Joyce and Loneliness

Shrek | fictional character | Britannica

This week we read Dubliners by James Joyce, and one short story in particular titled A Painful Case is about a man named Mr. Duffy who has condemned himself to loneliness after rejecting the one person who he considered a companion.

His character reminded me of my favorite childhood movies, Shrek, where the titular ogre Shrek lives alone in isolation in his swamp. Like Mr. Duffy, Shrek has a disdain for the general public and thinks of them as bothersome. Also similarly to Mr. Duffy, Shrek thinks that he enjoys his solidarity and spurns most attempts at connecting with any others, but deep inside he knows that he is lonely. At the start of the movie, Shrek is very isolated until his swamp is disturbed by an enormous amount of fairy tale creatures who have been dumped there by Lord Farquaad. This angers Shrek, and he goes out to find Lord Farquaad in the city of Duloc to reclaim his swamp. The short lord strikes a bargain with him that if he can retrieve the Princess Fiona from her dragon guarded tower, he will remove the fairy tale creatures from his swamp.

So Shrek sets out, with an equestrian companion named Donkey that he is unable to get rid of. Shrek rejects Donkey’s attempts at friendship and is quite acidic toward him, but Donkey is He and Donkey eventually reach the tower, where they rescue Fiona and Donkey meets his future wife Dragon. Shrek and Fiona bond during their journey back to Duloc, and eventually fall in love with each other. However, Fiona is hiding a very big secret- that she is cursed to turn into an ogress at night, and that only a kiss from her true love will break the curse. This secret leads to a misunderstanding between the couple when Fiona woefully reveals to Donkey that she thinks she is ugly and unlovable, which Shrek overhears, and assumes the comment is about him. This comment cuts him deeply, as he has always been judged and prejudiced by his outer appearance. As a reaction, he shuns his romance with Fiona and dutifully brings her back to Duloc. But just as Fiona is about to wed Lord Farquaad, Donkey yells at Shrek for letting go the love of his life, and Shrek barges in to object to the wedding. Shrek and Donkey, with the help of Dragon, then defeat Lord Farquaad. Shrek kisses Fiona, and she transforms into an ogress permanently, and they get married in the swamp!

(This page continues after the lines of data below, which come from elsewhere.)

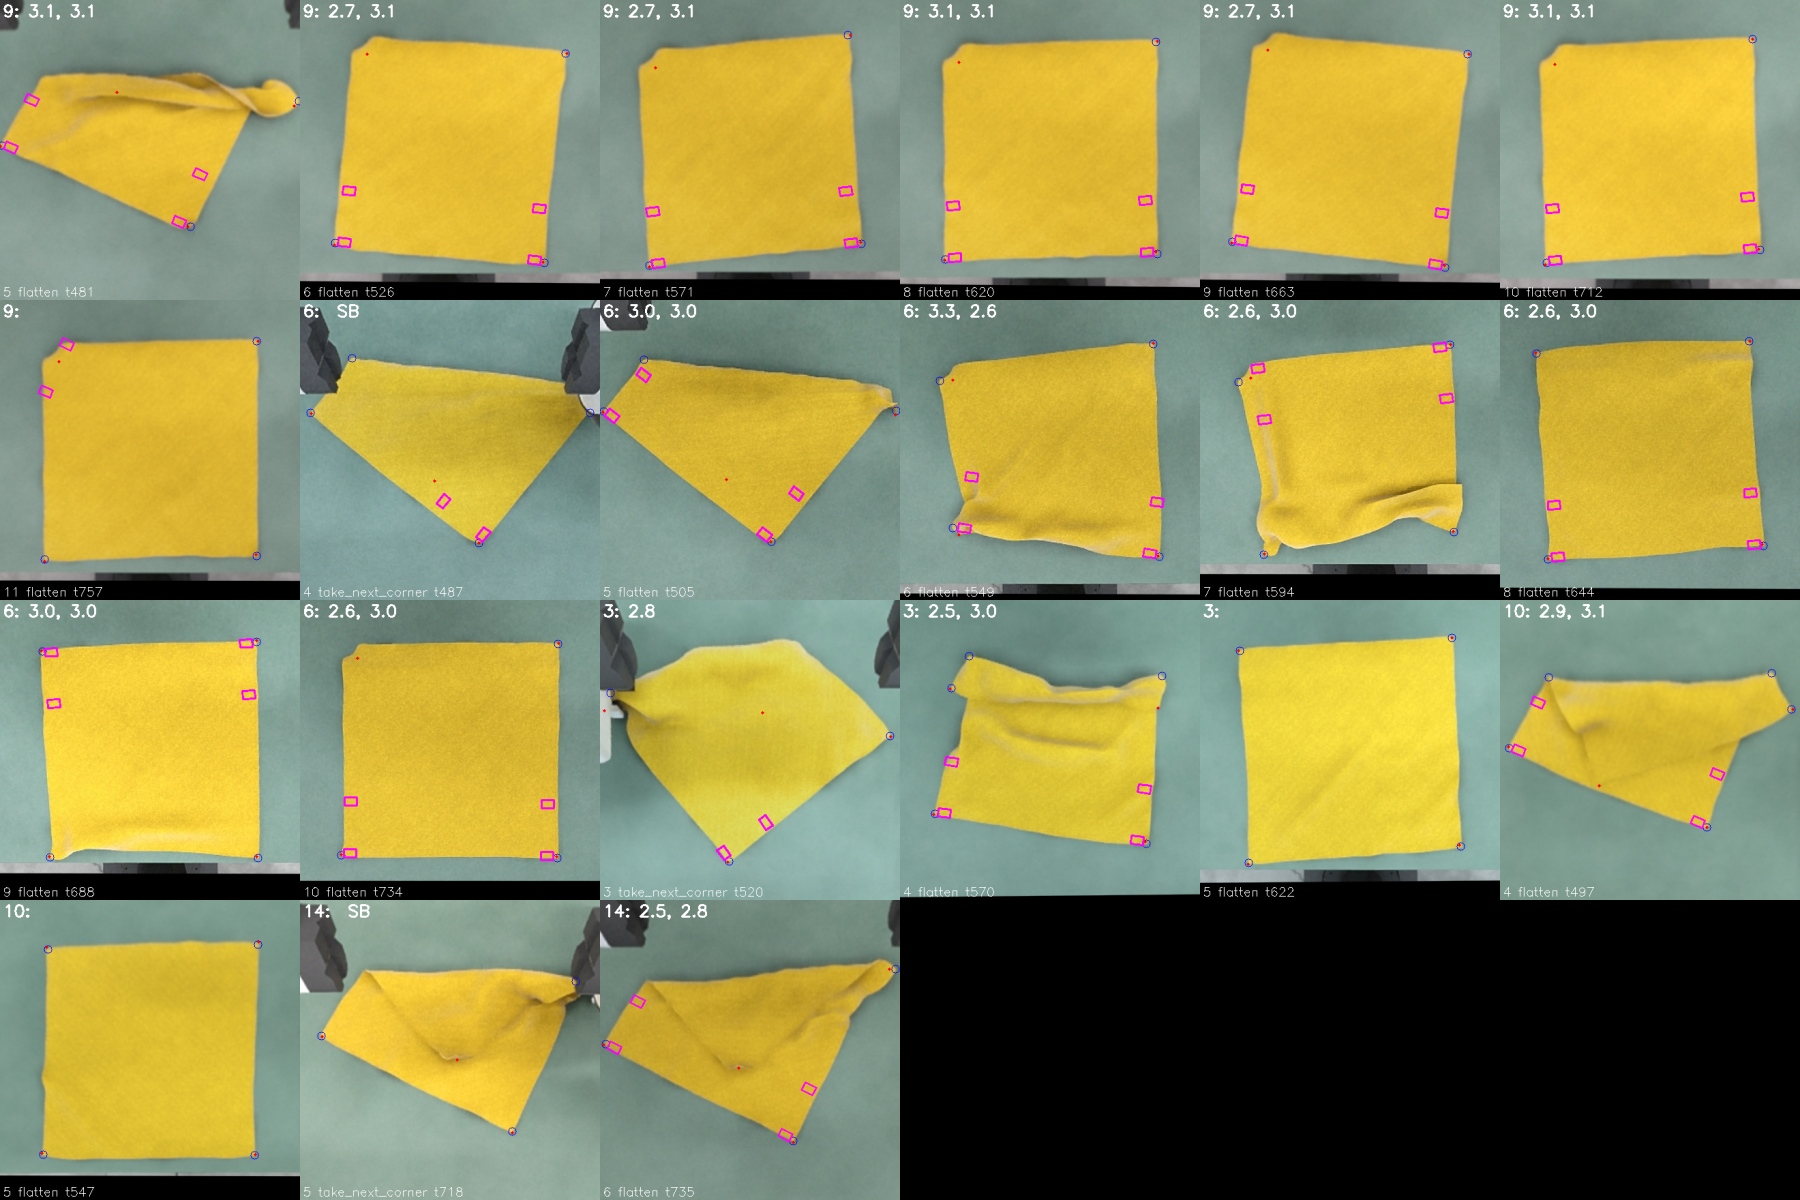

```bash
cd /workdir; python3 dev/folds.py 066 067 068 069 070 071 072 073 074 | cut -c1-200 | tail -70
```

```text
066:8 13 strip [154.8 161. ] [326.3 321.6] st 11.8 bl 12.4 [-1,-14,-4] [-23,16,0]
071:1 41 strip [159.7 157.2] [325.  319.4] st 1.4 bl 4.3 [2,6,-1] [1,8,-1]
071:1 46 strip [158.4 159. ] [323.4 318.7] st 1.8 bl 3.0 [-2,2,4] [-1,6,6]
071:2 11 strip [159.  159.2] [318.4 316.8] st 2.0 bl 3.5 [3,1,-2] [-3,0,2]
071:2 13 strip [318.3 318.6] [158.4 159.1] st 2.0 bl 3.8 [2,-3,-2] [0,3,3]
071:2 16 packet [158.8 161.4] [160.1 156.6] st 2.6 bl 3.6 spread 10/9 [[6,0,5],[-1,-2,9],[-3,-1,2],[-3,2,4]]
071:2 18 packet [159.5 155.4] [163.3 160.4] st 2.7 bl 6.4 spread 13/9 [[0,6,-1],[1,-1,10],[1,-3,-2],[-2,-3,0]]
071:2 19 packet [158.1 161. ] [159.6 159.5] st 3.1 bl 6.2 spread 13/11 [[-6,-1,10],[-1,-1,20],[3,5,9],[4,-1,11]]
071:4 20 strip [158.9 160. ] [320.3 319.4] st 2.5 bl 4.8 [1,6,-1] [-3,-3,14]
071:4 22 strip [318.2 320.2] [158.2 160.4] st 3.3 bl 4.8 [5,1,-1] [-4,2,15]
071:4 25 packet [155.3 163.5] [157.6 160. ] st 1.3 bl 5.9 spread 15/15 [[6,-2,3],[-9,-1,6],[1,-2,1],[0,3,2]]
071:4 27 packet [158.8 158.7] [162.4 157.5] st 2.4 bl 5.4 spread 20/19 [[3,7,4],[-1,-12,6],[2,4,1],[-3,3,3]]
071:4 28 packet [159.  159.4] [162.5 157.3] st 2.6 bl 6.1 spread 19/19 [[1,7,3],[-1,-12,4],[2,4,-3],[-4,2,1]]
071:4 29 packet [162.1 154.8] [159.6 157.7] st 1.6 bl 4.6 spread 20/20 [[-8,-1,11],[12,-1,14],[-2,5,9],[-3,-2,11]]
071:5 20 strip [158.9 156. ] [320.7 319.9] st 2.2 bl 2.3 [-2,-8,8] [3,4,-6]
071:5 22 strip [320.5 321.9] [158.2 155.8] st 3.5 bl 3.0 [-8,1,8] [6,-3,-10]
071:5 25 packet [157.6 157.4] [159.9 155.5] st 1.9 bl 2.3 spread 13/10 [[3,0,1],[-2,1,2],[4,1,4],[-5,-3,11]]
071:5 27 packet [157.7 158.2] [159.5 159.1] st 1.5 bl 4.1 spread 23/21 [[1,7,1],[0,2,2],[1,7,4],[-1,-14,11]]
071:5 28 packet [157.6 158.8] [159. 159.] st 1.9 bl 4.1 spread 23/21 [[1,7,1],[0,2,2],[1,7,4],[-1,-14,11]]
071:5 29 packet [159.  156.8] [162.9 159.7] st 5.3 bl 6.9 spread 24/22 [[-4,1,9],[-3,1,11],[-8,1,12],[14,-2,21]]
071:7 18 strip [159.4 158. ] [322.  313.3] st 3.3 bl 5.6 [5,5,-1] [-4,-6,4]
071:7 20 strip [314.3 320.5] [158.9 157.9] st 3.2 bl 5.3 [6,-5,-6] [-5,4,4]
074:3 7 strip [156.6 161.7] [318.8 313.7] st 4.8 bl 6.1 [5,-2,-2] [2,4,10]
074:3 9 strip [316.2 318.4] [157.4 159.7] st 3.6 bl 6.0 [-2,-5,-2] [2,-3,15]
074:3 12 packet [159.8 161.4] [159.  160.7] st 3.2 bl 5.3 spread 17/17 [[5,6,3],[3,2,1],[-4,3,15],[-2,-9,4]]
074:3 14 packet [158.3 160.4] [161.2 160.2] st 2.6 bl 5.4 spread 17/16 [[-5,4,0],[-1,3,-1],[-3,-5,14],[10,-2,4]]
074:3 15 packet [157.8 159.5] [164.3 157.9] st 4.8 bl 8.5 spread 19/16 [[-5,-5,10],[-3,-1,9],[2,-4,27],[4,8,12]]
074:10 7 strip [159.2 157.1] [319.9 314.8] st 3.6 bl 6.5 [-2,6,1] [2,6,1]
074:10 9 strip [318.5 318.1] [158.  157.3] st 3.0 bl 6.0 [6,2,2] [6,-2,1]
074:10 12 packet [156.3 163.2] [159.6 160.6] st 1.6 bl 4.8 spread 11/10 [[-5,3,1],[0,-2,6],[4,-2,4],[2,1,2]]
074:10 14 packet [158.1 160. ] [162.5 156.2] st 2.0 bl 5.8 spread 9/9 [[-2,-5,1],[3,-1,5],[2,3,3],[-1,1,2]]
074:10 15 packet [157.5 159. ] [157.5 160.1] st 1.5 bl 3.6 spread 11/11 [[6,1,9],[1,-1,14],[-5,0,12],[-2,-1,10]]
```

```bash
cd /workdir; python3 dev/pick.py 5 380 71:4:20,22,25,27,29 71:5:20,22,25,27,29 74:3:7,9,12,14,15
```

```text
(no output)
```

While Shrek was able to achieve a happy ending, the grittier, harsher, and more realistic story of Mr. Duffy did not. At the end of A Painful Case, Mr. Duffy is left alone with nobody, and even when he comes to the realization that he is painfully lonely he simply accepts his current situation as his fate. The future that Mr. Duffy has laid out for himself would have been Shrek if Donkey was not so persistent about forcing Shrek to interact with people. Shrek originally isolated himself because deep down, he felt that nobody would accept him and that he was inherently unlovable. This makes me curious if Mr. Duffy’s self isolation stems from the same suppressed feelings as Shrek, where he shuts himself off from others first before others can do it to him. The ending of A Painful Case made me so sad because instead of doing something about his situation, Mr. Duffy just resigns himself to silence and loneliness. This could be because he prefers the familiarity of his loneliness over the unpredictable situation of putting himself out there to change his fate. He has the ability to improve his life but is preventing himself from doing so. While the end of Shrek is a victory, the end of A Painful Case is defeat, and it is a harsh outcome that is hard to swallow.